Вероятно, речь, первоначально состоявшая из звукоподражаний, постепенно расширяла сферу своего применения, служа средством общения в группе, вынужденной приспосабливаться к все сильнее изменяющимся условиям. Австралопитеки afarensis, africanus, boisei, robustus (примем здесь это деление) подолгу, иные сотни тысяч лет, жили в почти однородной среде. А вот Homo erectus подвергался суровым испытаниям, когда во время ледниковых эпох менялись и среда и прочие условия. Тут для выживания нужно было не только, чтобы индивид хорошо соображал, требовалось взаимопонимание внутри группы. В беседах обобщался собранный опыт, копился «информационный банк». Важно было, например, договориться, куда переходить, оставляя прежнюю стоянку. Старшие становились «узлами памяти», пережитое ими могло пригодиться группе и как подсказка, и как предостережение. В отличие от других приматов, у которых старшие, физически более слабые особи проигрывали в борьбе за превосходство, у Homo на тысячи лет утвердился неведомый остальным приматам авторитет мудрости. Правда, у горилл заправляет самец постарше, с серебристой полосой на спине (ее хватило бы на много украшающих мужчин седых висков); так ведь он же самый крупный и сильный в стае.

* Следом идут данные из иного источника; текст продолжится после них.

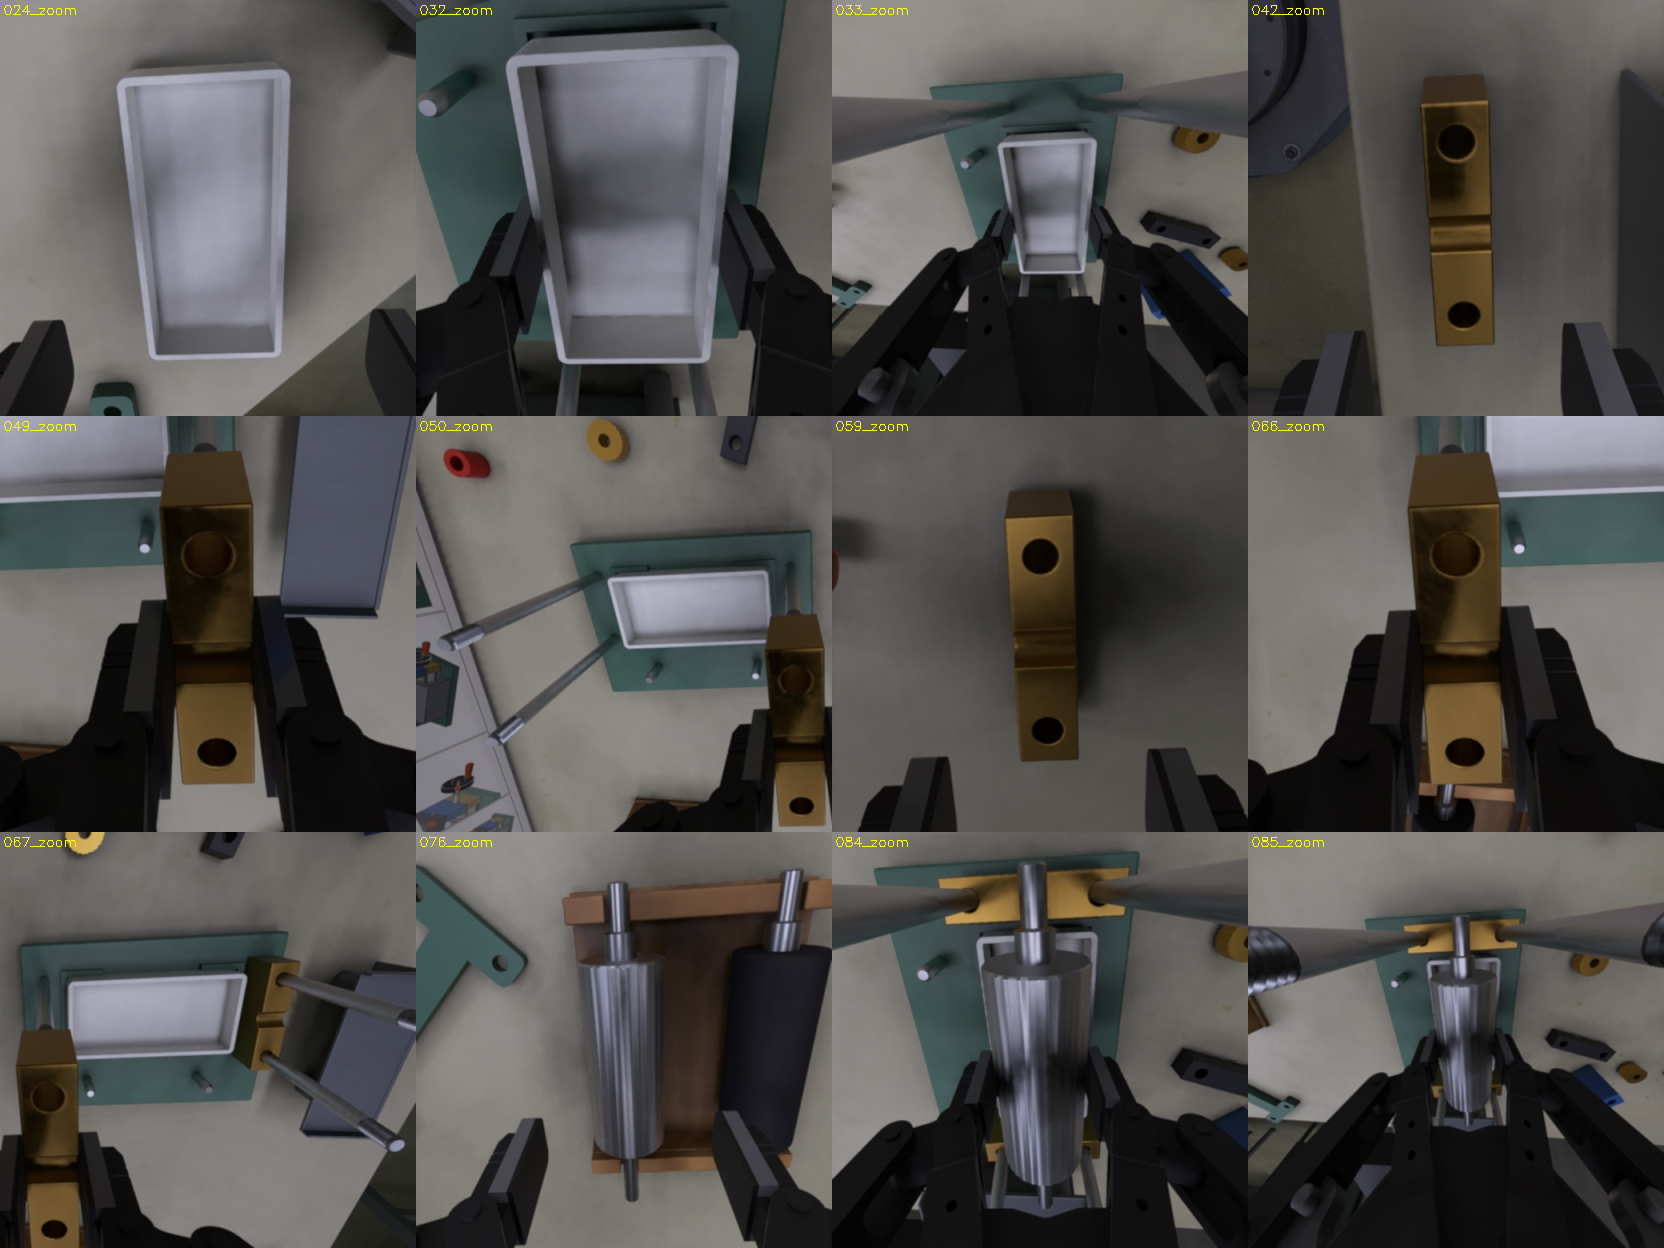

Для новой системы сигналов, называемой нами речью, примечательно то, что она отнюдь не ограничена жесткими рамками передаваемой из поколения в поколение постоянной лексики. У других животных определенные звуковые сигналы одни и те же для всех представителей данного вида. Конечно, у птиц, например у зяблика и певчего дрозда, могут быть «диалекты», в разных местах они поют по-разному, и есть птенцы, которые должны услышать голос взрослой птицы, чтобы начать воспроизводить типичные для вида звучания. Но речь идет о незначительных различиях, набор сигналов невелик. У людей ребенок каждый год заучивает тысячи новых слов, и это совсем другие слова, нежели те, что заучиваются детьми в другом языковом регионе.